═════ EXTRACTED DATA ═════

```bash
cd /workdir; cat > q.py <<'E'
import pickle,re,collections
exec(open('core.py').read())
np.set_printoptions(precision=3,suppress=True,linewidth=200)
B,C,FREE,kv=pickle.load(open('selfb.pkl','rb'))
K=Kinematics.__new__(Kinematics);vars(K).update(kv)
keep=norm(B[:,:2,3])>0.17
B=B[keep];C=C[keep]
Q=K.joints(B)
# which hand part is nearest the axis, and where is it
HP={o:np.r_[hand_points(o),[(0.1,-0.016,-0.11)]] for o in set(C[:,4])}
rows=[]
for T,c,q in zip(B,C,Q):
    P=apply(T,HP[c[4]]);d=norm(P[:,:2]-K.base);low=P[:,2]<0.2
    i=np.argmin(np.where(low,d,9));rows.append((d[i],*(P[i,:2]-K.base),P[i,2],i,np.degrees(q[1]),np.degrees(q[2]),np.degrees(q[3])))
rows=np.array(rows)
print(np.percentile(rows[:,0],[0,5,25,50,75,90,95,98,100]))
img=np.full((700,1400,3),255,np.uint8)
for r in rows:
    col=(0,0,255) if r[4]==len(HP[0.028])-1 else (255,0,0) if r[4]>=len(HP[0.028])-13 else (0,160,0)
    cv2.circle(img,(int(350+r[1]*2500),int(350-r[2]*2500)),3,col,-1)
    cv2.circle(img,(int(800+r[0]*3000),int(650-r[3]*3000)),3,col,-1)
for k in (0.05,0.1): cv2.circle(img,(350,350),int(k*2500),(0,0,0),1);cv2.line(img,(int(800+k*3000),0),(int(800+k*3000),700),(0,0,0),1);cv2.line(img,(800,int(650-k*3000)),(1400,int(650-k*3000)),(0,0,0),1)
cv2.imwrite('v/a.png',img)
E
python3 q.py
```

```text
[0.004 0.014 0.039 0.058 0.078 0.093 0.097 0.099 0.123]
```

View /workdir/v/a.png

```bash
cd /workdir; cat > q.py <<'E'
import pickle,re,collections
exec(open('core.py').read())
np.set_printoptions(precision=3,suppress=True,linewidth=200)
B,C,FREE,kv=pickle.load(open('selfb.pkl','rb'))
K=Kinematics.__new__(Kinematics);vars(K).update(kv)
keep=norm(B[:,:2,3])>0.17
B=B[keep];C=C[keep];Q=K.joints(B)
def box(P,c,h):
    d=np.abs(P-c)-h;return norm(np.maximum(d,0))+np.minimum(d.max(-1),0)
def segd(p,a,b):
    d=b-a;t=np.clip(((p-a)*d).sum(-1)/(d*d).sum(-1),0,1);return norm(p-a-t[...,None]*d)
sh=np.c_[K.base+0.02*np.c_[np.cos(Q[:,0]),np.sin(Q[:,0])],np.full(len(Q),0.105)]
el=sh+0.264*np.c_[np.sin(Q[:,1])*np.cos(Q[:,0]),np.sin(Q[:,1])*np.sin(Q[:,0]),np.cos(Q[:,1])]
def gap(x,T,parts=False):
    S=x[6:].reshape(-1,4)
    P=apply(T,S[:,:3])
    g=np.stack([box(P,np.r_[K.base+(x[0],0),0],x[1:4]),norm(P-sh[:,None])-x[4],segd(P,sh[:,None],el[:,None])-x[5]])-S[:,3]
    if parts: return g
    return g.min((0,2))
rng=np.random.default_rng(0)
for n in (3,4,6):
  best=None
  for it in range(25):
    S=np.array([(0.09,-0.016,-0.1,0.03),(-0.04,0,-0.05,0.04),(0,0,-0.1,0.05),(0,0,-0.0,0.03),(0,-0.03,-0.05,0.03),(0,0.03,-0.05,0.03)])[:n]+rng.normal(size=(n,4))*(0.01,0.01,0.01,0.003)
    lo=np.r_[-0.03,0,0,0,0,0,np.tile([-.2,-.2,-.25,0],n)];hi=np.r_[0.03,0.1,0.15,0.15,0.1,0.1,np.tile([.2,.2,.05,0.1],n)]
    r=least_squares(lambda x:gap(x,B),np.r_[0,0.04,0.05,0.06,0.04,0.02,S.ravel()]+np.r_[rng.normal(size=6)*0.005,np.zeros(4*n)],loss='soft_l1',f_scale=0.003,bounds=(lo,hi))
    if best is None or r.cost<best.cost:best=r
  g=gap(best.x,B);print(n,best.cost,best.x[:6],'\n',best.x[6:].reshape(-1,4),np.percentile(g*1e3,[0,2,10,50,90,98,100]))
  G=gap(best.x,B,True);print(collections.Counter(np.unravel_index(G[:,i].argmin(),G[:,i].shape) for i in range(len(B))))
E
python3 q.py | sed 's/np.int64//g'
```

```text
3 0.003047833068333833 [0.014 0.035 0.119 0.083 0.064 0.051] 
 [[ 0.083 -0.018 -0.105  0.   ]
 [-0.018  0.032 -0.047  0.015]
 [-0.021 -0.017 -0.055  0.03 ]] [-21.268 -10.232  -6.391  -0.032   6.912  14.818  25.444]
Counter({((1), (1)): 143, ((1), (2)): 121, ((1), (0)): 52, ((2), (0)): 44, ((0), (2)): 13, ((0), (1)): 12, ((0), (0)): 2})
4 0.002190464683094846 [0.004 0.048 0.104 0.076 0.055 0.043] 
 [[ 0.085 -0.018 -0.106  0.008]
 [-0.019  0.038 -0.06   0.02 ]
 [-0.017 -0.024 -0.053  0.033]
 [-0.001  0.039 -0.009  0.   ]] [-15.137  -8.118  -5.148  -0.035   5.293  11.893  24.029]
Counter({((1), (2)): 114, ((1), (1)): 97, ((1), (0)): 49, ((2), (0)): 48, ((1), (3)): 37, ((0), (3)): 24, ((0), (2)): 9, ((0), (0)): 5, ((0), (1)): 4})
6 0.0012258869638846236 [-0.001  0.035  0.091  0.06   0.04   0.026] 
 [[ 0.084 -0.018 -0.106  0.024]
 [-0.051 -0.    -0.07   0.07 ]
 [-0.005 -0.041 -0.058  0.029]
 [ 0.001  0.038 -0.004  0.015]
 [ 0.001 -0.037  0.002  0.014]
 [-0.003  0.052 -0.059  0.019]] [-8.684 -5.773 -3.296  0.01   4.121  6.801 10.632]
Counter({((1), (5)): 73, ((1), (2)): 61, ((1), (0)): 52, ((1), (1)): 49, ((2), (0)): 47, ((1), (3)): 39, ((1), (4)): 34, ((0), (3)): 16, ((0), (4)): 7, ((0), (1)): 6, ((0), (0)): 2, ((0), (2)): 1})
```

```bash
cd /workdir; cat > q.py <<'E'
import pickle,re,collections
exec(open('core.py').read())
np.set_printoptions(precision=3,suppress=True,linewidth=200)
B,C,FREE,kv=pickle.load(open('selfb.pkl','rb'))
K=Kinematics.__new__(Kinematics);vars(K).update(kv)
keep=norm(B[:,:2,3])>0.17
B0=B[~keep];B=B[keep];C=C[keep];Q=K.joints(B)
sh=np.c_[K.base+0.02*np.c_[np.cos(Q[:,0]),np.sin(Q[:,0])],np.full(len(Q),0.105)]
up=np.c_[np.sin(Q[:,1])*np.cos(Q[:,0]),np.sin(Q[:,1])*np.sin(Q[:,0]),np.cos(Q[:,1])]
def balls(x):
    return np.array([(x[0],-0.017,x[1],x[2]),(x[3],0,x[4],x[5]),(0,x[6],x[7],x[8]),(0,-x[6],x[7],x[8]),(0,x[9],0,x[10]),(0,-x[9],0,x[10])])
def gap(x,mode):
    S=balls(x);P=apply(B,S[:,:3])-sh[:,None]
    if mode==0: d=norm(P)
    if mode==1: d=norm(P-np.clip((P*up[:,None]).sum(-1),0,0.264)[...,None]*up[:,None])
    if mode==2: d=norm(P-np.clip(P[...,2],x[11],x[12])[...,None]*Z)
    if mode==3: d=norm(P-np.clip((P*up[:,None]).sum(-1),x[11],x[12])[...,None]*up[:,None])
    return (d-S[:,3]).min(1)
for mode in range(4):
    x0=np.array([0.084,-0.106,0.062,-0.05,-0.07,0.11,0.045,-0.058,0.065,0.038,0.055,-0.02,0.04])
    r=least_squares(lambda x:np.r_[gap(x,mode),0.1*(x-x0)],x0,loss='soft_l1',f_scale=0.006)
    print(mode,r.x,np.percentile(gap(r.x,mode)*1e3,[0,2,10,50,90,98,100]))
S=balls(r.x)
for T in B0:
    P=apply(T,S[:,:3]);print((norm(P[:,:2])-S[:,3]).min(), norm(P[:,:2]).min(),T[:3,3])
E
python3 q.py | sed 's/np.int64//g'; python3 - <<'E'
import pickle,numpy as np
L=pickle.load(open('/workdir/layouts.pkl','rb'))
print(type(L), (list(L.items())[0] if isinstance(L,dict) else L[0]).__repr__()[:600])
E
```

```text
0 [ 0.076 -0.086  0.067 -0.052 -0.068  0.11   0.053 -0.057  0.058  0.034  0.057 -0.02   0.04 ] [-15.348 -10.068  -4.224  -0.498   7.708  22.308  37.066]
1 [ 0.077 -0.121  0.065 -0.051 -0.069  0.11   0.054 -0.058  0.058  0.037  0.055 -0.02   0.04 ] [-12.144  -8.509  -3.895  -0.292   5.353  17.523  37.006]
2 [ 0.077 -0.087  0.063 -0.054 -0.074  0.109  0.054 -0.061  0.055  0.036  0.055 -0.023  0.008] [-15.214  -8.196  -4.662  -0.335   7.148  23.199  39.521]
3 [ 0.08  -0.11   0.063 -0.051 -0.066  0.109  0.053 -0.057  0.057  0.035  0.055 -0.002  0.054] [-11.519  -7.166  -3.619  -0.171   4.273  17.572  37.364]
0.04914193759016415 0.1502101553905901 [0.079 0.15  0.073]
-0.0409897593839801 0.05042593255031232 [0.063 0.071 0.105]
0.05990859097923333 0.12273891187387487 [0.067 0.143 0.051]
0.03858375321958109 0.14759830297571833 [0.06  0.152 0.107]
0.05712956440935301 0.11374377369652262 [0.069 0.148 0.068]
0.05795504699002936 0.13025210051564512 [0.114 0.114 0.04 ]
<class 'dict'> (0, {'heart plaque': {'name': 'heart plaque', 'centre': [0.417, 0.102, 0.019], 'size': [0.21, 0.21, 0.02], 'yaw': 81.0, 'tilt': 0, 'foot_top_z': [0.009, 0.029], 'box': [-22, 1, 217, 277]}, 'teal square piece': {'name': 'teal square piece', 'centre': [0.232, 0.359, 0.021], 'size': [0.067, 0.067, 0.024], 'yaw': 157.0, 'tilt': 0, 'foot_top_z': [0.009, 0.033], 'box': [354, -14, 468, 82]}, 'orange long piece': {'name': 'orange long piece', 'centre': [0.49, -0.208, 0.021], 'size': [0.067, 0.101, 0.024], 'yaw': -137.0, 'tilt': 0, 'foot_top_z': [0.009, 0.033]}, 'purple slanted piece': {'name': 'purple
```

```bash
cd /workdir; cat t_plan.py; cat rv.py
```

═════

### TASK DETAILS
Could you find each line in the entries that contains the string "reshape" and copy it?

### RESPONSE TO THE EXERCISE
    S=x[6:].reshape(-1,4)
  g=gap(best.x,B);print(n,best.cost,best.x[:6],'\n',best.x[6:].reshape(-1,4),np.percentile(g*1e3,[0,2,10,50,90,98,100]))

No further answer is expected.